So many of the human connections in 2666 are superficial. Even Pelletier and Espinoza, whom we think of as a strange mix of bosom buddies and rivals, have a brief chat about loyalty and (if I recall correctly) how it’s not worth much. Their relationship with Norton is strange, at times urgent and yet at other times disposable. Norton and Morini’s getting together was something of a bolt out of the blue and still, frankly, seems kind of strange, as if it fit formally the arrangement Bolaño wanted to create but with no real believable basis in the text itself.
Fate sees some moments of connection at his mother’s neighbor’s apartment, but he’s not really involved in them. He’s not exactly close to Guadalupe and in fact almost abandons her. Rosa Amalfitano he develops something of an across-the-room crush on, and he does wind up rescuing her, but I don’t know that there’s anything to that acquaintance that I’d call an especially close or connected relationship. Rosa’s father and mother are about as distant as can be imagined, and though Lola begins living with her graveyard lover, it seems to me that it’s as much a financial arrangement as one of true and lasting affinity. Lola’s connection — a very close one in her mind — with the poet she pursues is imagined.
In last week’s reading, we met Juan de Dios Martinez and Elvira Campos. He desperately wants connection, but she keeps him at arm’s length. Sure, she’ll nail him on a rigid twice-monthly schedule, but forget pillow-talk afterward, much less anything gesturing in the direction of a meaningful relationship.
The backdrop for all this aloofness, it should be noted, is a series of grisly crimes perpetrated as acts of unwanted connection.
At last, on page 408, we have a real connection. Erica Delmore is looking for her friend Lucy Anne Sander, who is later found murdered. She finally starts going to hospitals to ask if any American women have been admitted. At the last one, she has this experience:
[A] nurse suggested she try the Clinica America, a private hospital, but she answered with a burst of sarcasm. We’re blue-collar workers, honey, she said in English. Like me, said the nurse, also in English. The two of them talked for a while and then the nurse invited Erica to have coffee at the hospital cafeteria, where she informed her that many women disappeared in Santa Teresa. It’s the same in the United States, said Erica. The nurse met her eyes and shook her head. It’s worse here, she said. When they parted, they exchagned phone numbers and Erica promised to keep the nurse posted on any developments.

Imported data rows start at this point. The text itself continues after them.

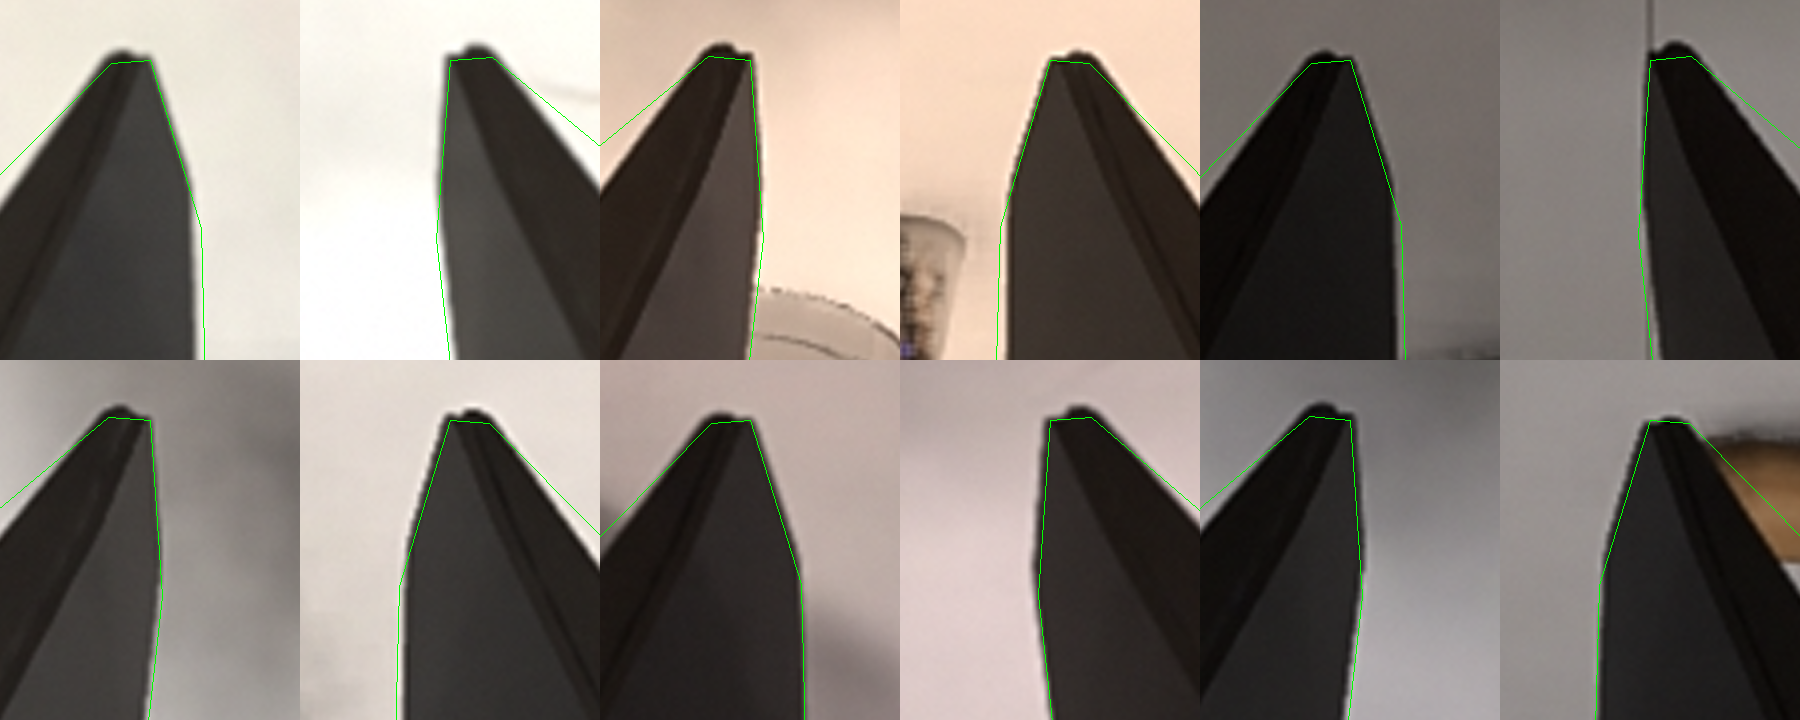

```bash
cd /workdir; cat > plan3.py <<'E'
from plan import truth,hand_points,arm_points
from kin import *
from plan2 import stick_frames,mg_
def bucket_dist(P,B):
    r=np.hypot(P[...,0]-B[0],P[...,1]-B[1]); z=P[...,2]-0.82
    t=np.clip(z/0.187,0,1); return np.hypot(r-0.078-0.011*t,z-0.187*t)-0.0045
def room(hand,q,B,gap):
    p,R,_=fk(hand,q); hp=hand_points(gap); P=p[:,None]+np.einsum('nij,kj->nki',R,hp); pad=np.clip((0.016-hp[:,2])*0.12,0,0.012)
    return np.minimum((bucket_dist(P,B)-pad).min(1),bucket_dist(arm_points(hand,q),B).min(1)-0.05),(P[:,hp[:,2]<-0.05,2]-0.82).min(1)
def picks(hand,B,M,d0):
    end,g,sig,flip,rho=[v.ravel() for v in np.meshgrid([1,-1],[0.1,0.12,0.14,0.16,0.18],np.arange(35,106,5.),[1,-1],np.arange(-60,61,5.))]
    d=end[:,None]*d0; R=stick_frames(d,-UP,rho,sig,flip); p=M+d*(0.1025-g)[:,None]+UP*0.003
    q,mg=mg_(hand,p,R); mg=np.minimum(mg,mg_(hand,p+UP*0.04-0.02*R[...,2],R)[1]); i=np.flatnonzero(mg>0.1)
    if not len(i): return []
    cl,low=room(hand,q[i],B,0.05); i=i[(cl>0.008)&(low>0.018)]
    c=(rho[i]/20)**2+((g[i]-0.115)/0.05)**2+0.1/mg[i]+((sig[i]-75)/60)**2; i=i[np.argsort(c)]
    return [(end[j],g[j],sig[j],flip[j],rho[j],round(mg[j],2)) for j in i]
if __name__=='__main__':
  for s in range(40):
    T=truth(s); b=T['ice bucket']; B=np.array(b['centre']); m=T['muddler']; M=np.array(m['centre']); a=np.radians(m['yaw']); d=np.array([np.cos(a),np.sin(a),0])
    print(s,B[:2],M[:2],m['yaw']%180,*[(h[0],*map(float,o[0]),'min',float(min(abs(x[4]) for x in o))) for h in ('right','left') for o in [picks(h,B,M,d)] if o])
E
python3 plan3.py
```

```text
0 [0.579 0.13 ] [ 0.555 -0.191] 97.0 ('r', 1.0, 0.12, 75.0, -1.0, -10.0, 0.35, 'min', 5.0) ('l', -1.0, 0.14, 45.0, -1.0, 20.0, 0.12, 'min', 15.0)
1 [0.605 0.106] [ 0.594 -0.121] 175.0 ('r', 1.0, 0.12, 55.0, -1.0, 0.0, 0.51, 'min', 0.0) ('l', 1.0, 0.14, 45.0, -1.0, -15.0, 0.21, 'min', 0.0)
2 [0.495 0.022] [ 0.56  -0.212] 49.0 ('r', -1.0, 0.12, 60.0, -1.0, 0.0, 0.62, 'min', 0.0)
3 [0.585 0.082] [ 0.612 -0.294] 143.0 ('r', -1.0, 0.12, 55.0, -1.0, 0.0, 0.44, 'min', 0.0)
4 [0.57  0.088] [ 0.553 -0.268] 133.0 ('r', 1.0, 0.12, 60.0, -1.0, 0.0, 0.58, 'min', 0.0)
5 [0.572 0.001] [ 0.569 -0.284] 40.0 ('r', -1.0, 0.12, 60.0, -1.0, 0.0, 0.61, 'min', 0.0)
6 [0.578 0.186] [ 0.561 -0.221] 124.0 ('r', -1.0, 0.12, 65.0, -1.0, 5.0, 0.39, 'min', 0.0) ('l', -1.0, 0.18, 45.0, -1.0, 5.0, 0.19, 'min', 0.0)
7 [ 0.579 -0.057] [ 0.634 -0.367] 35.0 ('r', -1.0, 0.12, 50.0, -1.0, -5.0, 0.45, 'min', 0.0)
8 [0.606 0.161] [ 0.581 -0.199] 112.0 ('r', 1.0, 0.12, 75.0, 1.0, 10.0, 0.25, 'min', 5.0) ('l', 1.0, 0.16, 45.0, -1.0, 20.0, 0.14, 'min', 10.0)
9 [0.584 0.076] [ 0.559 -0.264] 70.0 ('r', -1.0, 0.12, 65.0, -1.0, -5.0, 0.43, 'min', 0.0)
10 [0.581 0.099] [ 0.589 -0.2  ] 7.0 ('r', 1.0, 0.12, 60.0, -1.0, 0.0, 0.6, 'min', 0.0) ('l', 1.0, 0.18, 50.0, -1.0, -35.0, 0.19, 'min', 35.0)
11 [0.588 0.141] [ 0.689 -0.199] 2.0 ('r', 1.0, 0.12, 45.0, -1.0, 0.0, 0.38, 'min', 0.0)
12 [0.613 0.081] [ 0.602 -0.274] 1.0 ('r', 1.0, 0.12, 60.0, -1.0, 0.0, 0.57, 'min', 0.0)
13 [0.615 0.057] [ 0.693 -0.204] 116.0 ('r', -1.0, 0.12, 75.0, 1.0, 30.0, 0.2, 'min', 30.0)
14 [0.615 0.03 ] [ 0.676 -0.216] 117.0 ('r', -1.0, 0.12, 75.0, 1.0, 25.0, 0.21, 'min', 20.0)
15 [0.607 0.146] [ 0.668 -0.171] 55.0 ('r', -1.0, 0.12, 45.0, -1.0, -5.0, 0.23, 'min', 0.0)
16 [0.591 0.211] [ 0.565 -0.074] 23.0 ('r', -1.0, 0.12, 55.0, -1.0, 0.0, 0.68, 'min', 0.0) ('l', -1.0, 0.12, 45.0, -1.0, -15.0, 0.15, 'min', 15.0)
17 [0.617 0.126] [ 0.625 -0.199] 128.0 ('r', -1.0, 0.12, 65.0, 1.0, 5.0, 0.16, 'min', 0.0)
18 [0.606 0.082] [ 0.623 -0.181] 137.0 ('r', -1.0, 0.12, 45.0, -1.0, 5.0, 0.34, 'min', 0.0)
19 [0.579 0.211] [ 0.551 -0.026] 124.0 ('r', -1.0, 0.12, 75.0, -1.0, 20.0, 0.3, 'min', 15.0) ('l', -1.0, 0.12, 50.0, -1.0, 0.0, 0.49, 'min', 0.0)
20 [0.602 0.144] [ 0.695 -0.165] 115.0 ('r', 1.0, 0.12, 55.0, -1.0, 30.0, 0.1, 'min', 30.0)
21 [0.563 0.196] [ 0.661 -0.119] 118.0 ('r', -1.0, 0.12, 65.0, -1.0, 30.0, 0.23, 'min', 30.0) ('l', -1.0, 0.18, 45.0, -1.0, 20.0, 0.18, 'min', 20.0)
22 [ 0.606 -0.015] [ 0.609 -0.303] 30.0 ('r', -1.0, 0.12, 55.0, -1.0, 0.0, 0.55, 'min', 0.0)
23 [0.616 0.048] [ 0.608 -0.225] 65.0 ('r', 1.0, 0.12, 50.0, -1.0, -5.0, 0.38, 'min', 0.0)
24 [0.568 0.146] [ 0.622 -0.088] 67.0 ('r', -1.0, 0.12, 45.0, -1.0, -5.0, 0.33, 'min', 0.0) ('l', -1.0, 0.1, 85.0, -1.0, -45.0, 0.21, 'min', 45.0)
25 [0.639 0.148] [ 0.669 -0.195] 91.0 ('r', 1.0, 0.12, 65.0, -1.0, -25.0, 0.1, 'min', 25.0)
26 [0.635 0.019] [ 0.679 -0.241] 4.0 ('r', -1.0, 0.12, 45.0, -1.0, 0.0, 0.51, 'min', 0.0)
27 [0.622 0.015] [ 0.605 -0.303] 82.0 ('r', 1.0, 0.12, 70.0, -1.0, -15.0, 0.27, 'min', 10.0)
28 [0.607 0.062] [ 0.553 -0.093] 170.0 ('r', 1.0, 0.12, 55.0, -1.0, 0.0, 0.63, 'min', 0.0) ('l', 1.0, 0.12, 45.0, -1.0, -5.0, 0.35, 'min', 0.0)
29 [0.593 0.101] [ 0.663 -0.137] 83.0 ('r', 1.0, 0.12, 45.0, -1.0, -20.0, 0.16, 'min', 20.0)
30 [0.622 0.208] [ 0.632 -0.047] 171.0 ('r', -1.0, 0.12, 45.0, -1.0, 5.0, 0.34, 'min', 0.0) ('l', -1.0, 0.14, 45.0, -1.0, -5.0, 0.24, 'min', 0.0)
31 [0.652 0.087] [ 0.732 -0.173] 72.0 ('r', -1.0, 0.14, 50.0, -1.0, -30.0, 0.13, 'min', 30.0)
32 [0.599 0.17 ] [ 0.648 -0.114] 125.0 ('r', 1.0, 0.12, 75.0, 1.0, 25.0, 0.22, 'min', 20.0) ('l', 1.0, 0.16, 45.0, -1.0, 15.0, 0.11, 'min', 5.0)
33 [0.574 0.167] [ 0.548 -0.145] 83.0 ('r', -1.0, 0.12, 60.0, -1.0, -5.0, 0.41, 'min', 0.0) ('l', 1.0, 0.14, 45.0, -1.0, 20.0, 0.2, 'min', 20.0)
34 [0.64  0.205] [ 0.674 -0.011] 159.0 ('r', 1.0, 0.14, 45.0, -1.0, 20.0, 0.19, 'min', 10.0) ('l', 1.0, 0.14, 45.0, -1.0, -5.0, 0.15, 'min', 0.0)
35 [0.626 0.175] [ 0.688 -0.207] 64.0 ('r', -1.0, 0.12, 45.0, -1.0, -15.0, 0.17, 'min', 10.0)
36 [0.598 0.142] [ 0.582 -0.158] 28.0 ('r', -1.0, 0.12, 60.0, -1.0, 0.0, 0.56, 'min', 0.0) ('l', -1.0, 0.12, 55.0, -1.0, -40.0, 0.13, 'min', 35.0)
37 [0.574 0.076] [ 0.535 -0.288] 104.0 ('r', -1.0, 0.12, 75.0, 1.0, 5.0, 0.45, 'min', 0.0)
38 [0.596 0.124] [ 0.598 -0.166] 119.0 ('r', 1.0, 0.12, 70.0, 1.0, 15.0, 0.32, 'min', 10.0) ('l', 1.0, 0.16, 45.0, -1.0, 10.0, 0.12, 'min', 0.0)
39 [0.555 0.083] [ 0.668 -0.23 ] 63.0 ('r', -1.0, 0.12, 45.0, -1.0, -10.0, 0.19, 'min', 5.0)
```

It seems an empty enough gesture. How often do we say, even to people we consider to be fairly close friends, that we’ll call, with no real intention of doing so? But get this: Just a couple of pages later, after they’ve found Erica’s friend, she calls the nurse to let her know the body has been found. When she gets to the morgue to identify the body, the nurse has, unasked, come to help her through it:
As they were waiting in a corridor in the basement, the nurse appeared. They hugged and kissed each other on the cheek. Then she introduced the nurse to Henderson, who greeted her distractedly but wanted to know how long they’d known each other. Twenty-four hours, said the nurse. Or less. It’s true, thought Erica, just a day, but I already feel as if I’ve known her for a long time.
It’s tempting to call this a Good Samaritan moment, though I’m not sure the politics of the different cultures (somewhat distrustful of one another) in Bolaño’s vignette quite lines up with those in the source material. Still, it’s a nice little moment of human connection, an oasis of friendliness in a desert of aloofness.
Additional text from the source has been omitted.